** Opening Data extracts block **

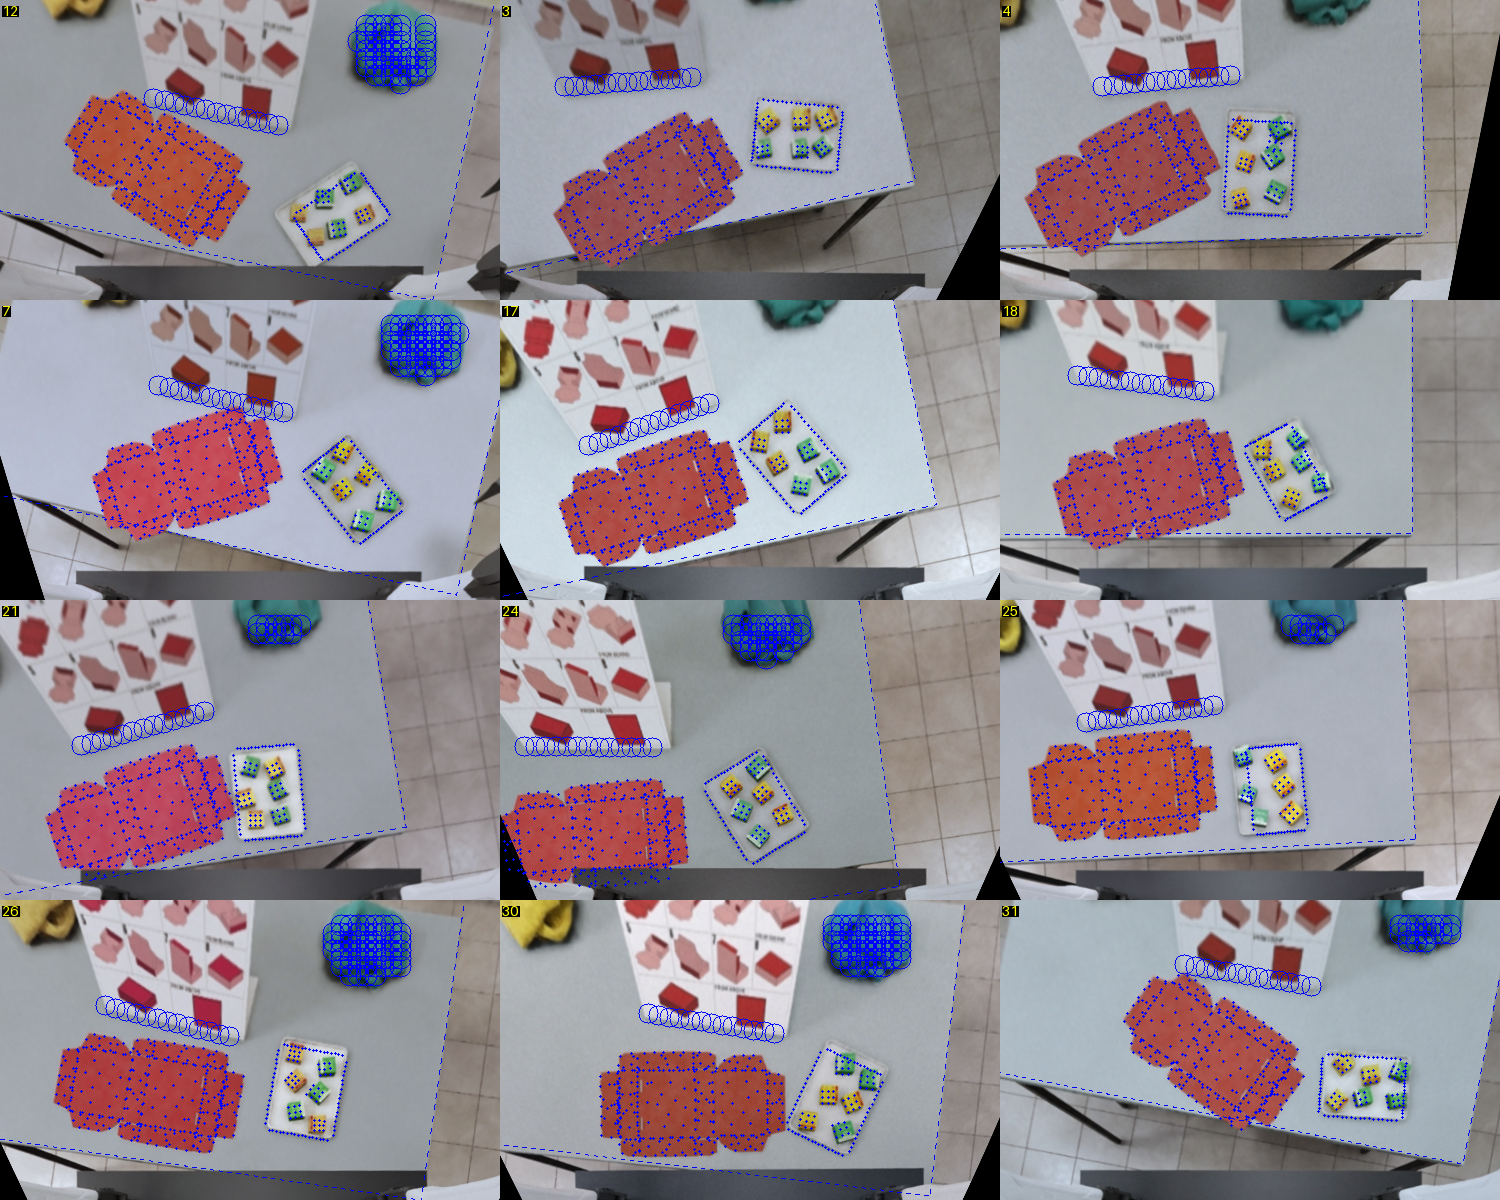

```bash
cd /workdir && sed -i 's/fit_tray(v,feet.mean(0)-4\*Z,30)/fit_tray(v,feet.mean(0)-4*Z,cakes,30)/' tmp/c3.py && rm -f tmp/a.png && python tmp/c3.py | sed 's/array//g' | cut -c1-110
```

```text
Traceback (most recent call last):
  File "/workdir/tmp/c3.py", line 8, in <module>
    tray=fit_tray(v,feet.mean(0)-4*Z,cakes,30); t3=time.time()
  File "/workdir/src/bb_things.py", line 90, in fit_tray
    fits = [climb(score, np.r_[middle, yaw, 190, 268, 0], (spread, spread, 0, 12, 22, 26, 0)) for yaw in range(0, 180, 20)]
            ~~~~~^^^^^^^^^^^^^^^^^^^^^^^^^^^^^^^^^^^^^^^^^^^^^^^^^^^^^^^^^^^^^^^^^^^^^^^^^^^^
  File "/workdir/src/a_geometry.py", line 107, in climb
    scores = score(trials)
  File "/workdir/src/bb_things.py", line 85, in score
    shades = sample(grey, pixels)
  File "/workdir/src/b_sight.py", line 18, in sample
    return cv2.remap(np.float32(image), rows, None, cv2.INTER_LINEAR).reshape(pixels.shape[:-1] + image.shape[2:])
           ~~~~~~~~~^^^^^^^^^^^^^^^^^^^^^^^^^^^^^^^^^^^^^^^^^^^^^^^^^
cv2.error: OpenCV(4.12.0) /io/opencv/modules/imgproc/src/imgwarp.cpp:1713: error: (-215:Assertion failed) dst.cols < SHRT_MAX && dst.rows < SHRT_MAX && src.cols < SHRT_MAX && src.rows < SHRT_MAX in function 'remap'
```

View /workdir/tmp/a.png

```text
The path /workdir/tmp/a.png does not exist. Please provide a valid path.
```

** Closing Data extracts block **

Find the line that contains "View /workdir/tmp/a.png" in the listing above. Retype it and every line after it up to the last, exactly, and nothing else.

View /workdir/tmp/a.png

```text
The path /workdir/tmp/a.png does not exist. Please provide a valid path.
```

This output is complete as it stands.